A study published today in the March issue of Hypertension: Journal of the American Heart Association, conducted by the University of California, Irvine, indicates that most people age 50 and older who suffer from high blood pressure have elevated systolic blood pressure (top number), but normal diastolic blood pressure (bottom number) -- a condition known as isolated systolic hypertension (ISH). These results suggest that physicians and patients need to increase emphasis on systolic blood pressure in the management of hypertension.

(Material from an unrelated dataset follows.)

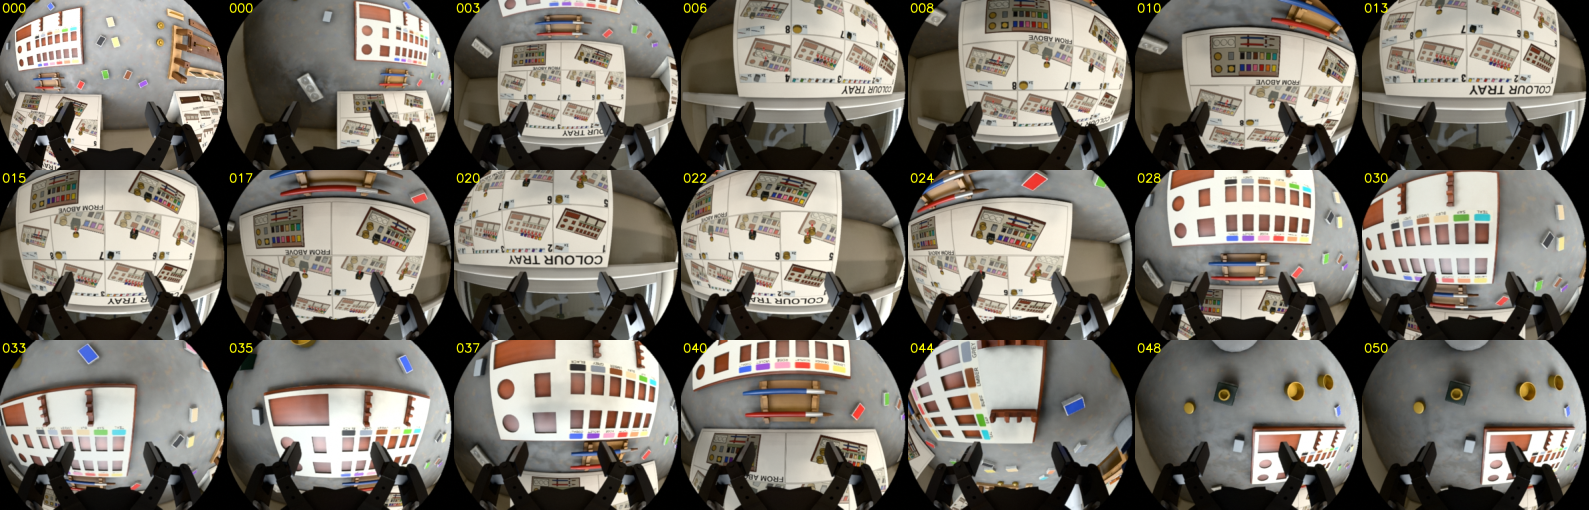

High blood pressure, or hypertension, which affects more than 50 million
Americans, is defined in adults as blood pressure greater than or equal to 140
mm Hg systolic or greater than or equal to 90 mm Hg diastolic. In ISH, the
systolic blood pressure reading is elevated, while the diastolic reading is
normal. ISH places millions of people worldwide at risk of heart attack,
heart failure, stroke, and death.
The University of California, Irvine study, led by Dr. Stanley S.
Franklin, found that 80 percent of participants with hypertension age 50 and
older suffered from ISH.
"Achieving target blood pressure goals of 140/90 or less can help people
live longer and healthier lives," says Stanley S. Franklin, M.D., professor of
medicine, University of California, Irvine. "Previously, focus was placed on
diastolic blood pressure control in preventing cardiovascular risk. This
study contributes to the developing body of research emphasizing the
importance of controlling systolic blood pressure."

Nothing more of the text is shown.